Ностромо слушал его очень внимательно.

— Стало быть, вы выбрали быструю смерть, — процедил он сквозь зубы.

— Может быть, и так, великий капатас, — с раздражением ответил доктор. — Вы здесь не единственный, кто способен смотреть смерти прямо в глаза.

— Оно конечно, — проворчал Ностромо, несколько повысив голос. — Кто знает, может быть, здесь сейчас не двое дураков, а даже больше.

— Я ввязался в это дело, и я отвечаю за него, — холодно сказал доктор.

— Точно так же, как я ввязался в дурацкую историю с серебром, — огрызнулся Ностромо. — Все ясно. Bueno. У меня были свои причины, у вас — свои. Но вы были последним человеком, с которым я разговаривал перед отъездом, и мне показалось, что вы считаете меня дураком.

Насмешливое отношение доктора к блистательной славе Ностромо чрезвычайно раздражало моряка. В похвалах Декуда тоже звучала ироническая нотка, смущавшая его; но ему льстили приятельские отношения с таким человеком, как дон Мартин, а этот доктор Монигэм просто никто. Ностромо помнил его нищим отщепенцем, который, крадучись, бродил по улицам Сулако и не имел ни друзей, ни знакомых, пока дон Карлос Гулд не взял его к себе на рудники.

— Вы, конечно, очень умный, — задумчиво продолжал он, с тревожным чувством вглядываясь в темную мглу комнаты, где был замучен Гирш. — Но теперь и я поумнел. Одну вещь я усвоил твердо: вы — опасный человек.

Доктор Монигэм, опешив, лишь испуганно спросил:

— О чем это вы?

— Если бы он мог заговорить, он сказал бы, что я прав, — продолжал Ностромо, и тень его головы качнулась на звездном квадрате окна.

— Я вас не понимаю, — слабым голосом сказал доктор Монигэм.

— Не понимаете? Да ну? Если бы вы не подтвердили идиотские бредни Сотильо, ему незачем было бы так спешить вздергивать на дыбу этого беднягу Гирша.

Доктор вздрогнул. Но преданность, поглотившая его целиком, поглотила и все его чувства, и его сердце стало словно камень и не знало ни укоров совести, ни жалости. Все же, чтобы окончательно успокоить себя, он счел нужным громко и презрительно отринуть это обвинение.

— Чушь! Не забывайте, я имел дело с Сотильо. О Гирше я и не подумал, признаюсь. Но если бы подумал, это не принесло бы ему пользы. Ведь ясно: он был обречен с того злосчастного момента, когда вцепился в этот якорь. Обречен, вы слышите меня! Да я и сам обречен… по всей вероятности.

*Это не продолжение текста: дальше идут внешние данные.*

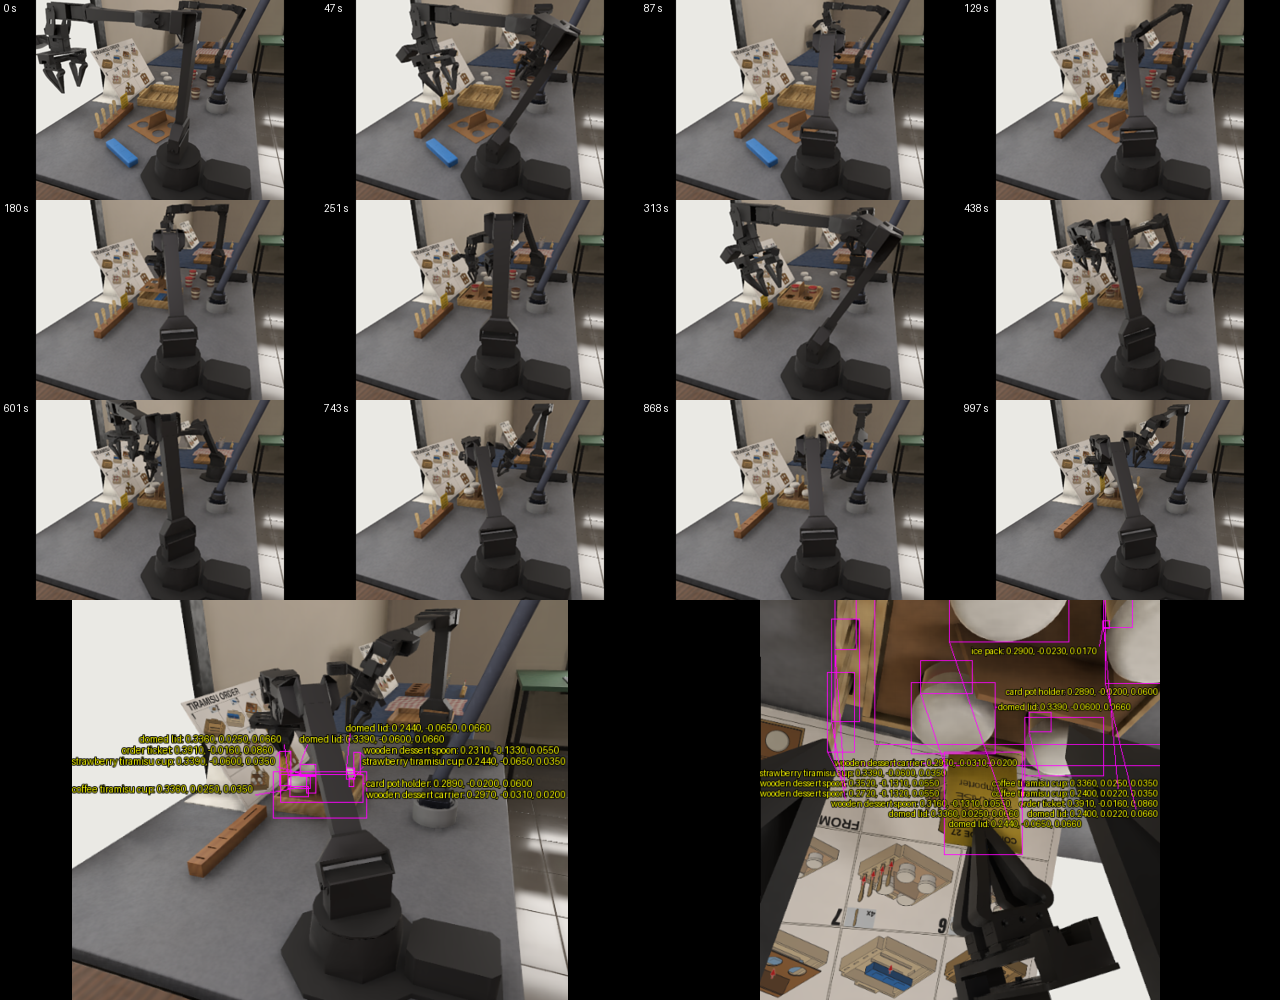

Так ответил доктор на упрек Ностромо, достаточно веский для того, чтобы разбередить его совесть. Доктор не был бессердечен. Но миссия, которую он на себя взял, была так значительна, так важна, так серьезна, что затмевала все простые житейские соображения. Он стал фанатиком. Ему совсем не нравилось то, что он собирался сделать. Ему противно было обманывать, дурачить даже самых скверных людей. Все в нем возмущалось против этого — воспитание, традиции, инстинкт. Роль предателя, несовместимая с его натурой, была ему невыносима. И все-таки он согласился принести себя в жертву, пойти на это унижение.